Птицы щебетали в густой листве деревьев, и гудки автомобилей с М-стрит доносились сюда приглушенно, как жужжание пчел на дальнем лугу. Взгляд Карла не изменился. Он коротко бросил:
– Да. – Вы отказываетесь от права молчать?
– Да.
– Вы хотите отказаться и от права переговорить с адвокатом или пригласить его на допрос?
– Да.
– Вы утверждали ранее, что 28 апреля, в день смерти мистера Дэннингса, вы посетили кинотеатр «Крэст»?
– Да.
– В котором часу вы вошли в кинотеатр?
– Я не помню.
– Вы утверждали, что ходили на шестичасовой сеанс. Это поможет вам вспомнить?
– Да. На шестичасовой сеанс. Я вспомнил.
– Вы смотрели эту картину с самого начала?
– Да.
– И ушли после окончания фильма?
– Да.
– Не раньше?
– Нет, я досмотрел до конца.
– После этого вы сели в транзитный автобус перед кинотеатром и сошли на пересечении М-стрит и Висконсин-авеню приблизительно в 9.20 вечера?
– Да.
– И пошли домой пешком?
– И пошел домой пешком.
– И были дома примерно в 9.30?
– Я был дома ровно в 9.30.
– Вы в этом уверены?
– Да, я посмотрел на часы. Абсолютно уверен. – Так вы досмотрели фильм до самого конца? – Да, я уже сказал.

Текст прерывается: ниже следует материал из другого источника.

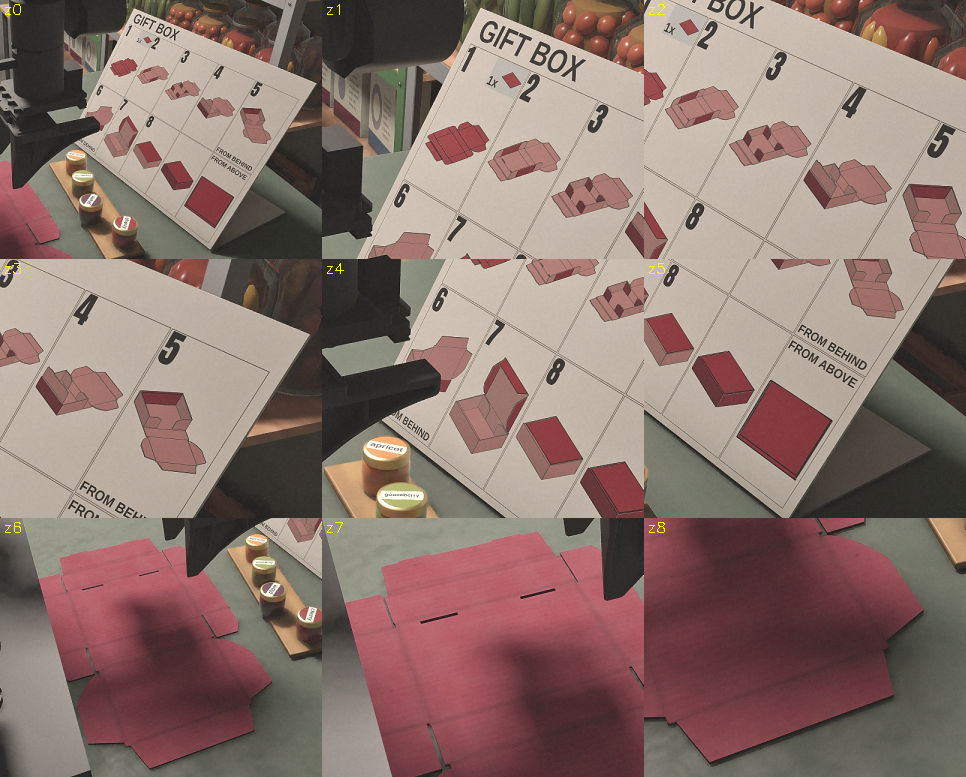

– Ваши ответы записываются на магнитофон, мистер Энгстром, и я хочу, чтобы вы были уверены в том, что говорите. – Я уверен.
– Вы помните ссору между служащим кинотеатра и пьяным зрителем, происшедшую за пять минут до окончания фильма?
– Да.
– Вы мне не можете назвать причину этого недоразумения? – Этот мужчина напился и мешал другим.
– И чем все кончилось?
– Выставили. Его выставили из кинотеатра.
– А ведь никакой ссоры не было. А помните ли вы вынужденную паузу по техническим причинам, она продолжалась примерно 15 минут, и фильм был прерван.
– Нет.
– Вы помните, как возмущались зрители?
– Нет. Никакой паузы не было.
– Вы уверены?
– Ничего не было.
– Было, и это записано в журнале киномеханика, поэтому фильм кончился в тот вечер не в 8.40, а примерно в 8.55, а значит, самый первый автобус, который смог вас довезти до пересечения М-стрит и Висконсин-авеню, подошел не в 9.20, а в 9.45. Дома вы могли быть не ранее чем без пяти десять, а не в 9.30, что подтвердила и миссис Макнейл. Теперь не смогли бы вы объяснить это загадочное несоответствие?
– Нет.
Несколько секунд детектив молча разглядывал его, потом вздохнул и, опустив голову, выключил магнитофон, спрятанный под подкладку пальто.
– Мистер Энгстром, – проникновенно начал Киндерман. – Возможно, совершено серьезное преступление. Вы под подозрением.
Мистер Дэннингс оскорблял вас, я узнал об этом из других источников. Очевидно и то, что вы говорили неправду относительно места вашего пребывания в момент его смерти. Иногда случается – все мы люди, почему бы и нет? – что женатый человек оказывается в таком месте, о котором ему не хотелось бы упоминать. Вы заметили, я устроил все так, чтобы мы разговаривали с вами наедине? Теперь я не записываю. Магнитофон выключен. Вы можете доверять мне. Если уж получилось, что в тот вечер вы были не с женой, а с другой женщиной, вы можете сказать мне об этом, я проверю ваше алиби, и вы не будете больше на подозрении, а ваша жена... она ничего не узнает. Скажите, где вы были в тот момент, когда умер Дэннингс?
На секунду в глубине глаз швейцарца что-то блеснуло, но тут же пропало.
– В кино! – упорно настаивал на своем Карл.
Детектив пристально смотрел на него. В тишине было слышно только его сиплое дыхание. Шли секунды...
– Вы меня арестуете? – разорвал наконец тишину Карл. Голос его слегка дрожал.
Детектив не ответил и продолжал, не мигая, разглядывать швейцарца. Карл собрался что-то сказать, но детектив неожиданно спустился с крыльца и направился к полицейской машине, засунув руки в карманы.